Book: Phillipa and the Big Scot by Joan Adamakcategories: Book, Fur Trading, 1880s, Boston, Oregon Territory, Pack-Trains, Indians, Mountain Men, French Canadians, Love, Violence, Historical Romance
Joan Adamakabout this book: This is a story about a beautiful, seventeen-year old, pampered, rich Bostonian debutante, Phillipa, who naively sets her eyes on a suave sophisticated Frenchman, Armand, a roué who seduces her, leaving her pregnant. Her father, unable to find Armand, selects Scotty MacTavish, a fur trader from the Oregon Territory, to be her husband, knowing that Scotty is smitten with his daughter and is unaware of the pending birth. Because Phillipa's father lies to Scotty implying that Phillipa is interested in him when he approaches Scotty about marrying her, Scotty is so elated that he fails to take into consideration that she is not a frontier woman, which is what he needs. To save the family honor, Phillipa is given the choice of either marriage to Scotty or confinement in a convent, which would ruin her chances of a good marriage in the Boston area.
They marry quickly, but she is unresponsive and abusive to Scotty as a husband.
They are able to take a train into eastern Montana, but from there they have to travel by horseback with an eight-mule pack train across the mountains to the Oregon Territory before the snow flies. Unaccustomed to the rigors and hardships of several weeks of traveling in this manner, she becomes ill. Recovering her health by staying with a frontier family along the route, when they reach his cabin in the Oregon Territory, Scotty demands that she make a decision…either be a wife or he will send her back to her father with the earliest pack train traveling east. Just when it seems this young couple can make it, due to a grave miscommunication, hurt to the core and angry, Scotty leaves with his pack train to barter with the Indians for fur pelts. Phillipa, not realizing that Scotty is not returning immediately is left alone, helpless and vulnerable.

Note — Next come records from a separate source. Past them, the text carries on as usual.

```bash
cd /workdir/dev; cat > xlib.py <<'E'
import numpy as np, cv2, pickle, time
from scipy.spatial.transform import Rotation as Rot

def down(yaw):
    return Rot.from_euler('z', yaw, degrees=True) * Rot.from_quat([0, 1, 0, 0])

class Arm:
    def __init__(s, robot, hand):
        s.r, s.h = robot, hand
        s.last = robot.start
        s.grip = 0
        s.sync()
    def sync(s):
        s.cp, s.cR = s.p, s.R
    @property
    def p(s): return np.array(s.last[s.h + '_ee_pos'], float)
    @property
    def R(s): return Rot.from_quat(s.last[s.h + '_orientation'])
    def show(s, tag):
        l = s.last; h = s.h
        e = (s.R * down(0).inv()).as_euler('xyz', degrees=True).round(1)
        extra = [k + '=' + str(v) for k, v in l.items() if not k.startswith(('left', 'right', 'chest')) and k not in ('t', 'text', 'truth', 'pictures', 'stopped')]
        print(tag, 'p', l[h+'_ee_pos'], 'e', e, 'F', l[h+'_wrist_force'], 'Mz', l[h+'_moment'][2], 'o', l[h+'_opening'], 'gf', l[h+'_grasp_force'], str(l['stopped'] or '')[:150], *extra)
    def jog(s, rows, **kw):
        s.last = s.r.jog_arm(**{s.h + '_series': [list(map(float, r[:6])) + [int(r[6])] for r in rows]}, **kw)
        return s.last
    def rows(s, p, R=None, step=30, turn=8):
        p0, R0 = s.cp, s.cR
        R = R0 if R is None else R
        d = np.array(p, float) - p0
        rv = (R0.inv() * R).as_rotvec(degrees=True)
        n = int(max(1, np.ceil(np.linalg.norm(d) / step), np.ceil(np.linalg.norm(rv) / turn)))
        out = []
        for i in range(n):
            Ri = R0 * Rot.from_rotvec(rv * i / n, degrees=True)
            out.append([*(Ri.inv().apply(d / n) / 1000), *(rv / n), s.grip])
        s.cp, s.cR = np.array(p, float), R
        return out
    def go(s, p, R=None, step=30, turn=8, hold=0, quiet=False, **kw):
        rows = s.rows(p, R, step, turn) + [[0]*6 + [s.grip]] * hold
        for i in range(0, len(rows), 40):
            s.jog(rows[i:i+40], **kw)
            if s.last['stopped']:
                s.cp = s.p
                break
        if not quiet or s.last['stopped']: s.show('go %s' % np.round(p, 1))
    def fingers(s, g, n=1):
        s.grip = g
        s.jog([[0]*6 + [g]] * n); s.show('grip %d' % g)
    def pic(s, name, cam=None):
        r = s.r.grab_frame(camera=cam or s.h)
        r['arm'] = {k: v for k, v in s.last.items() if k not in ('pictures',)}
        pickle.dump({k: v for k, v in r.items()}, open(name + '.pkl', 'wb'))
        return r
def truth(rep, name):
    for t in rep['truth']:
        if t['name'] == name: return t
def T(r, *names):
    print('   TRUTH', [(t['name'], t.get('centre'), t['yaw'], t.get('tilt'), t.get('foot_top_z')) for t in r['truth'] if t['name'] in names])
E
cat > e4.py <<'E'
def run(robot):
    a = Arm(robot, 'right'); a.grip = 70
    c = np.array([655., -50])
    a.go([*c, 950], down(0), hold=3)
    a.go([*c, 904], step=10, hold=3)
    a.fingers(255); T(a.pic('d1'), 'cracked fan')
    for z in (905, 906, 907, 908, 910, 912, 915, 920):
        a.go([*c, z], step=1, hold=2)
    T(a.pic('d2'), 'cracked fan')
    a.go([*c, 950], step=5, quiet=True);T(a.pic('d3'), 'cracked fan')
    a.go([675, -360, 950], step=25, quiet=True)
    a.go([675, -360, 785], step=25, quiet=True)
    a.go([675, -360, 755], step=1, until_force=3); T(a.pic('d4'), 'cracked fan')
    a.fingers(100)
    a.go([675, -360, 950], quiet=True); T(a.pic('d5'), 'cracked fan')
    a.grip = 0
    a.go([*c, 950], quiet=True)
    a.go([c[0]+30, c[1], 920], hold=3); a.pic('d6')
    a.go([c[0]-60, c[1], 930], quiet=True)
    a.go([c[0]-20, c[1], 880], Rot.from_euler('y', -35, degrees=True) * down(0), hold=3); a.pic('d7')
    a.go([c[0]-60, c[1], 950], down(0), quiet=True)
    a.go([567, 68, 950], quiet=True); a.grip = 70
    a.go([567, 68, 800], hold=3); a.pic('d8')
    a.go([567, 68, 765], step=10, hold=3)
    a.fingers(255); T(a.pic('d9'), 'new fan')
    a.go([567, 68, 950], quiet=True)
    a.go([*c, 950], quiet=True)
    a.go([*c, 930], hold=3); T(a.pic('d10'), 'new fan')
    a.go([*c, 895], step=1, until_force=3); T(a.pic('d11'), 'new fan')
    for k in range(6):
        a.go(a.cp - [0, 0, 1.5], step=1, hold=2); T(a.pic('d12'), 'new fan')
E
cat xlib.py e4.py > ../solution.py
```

While she is alone, Phillipa has several decisions to make: Can she become a frontier wife? Can she learn to defend herself? Does she love Scotty? This is an historical romance with true life experiences just as it would have been during the 1880s.
I commenced writing this novel in 1957 when my father passed away. He was the model for Scotty and it soothed my heart to write this. But I never finished it although I would look at it now and again through the years. Finally a year ago, I decided to finish it and in the end it became more about Phillipa than Scotty. The manner in which to camp out and many of the other experiences she had, I have had having been raised in the forests of the Pacific Northwest. The information about fur trading was told to me by a fur trader for the Hudson Bay Company in British Columbia, Canada during WWI. The other information about the Indians was gathered from Native Americans and research.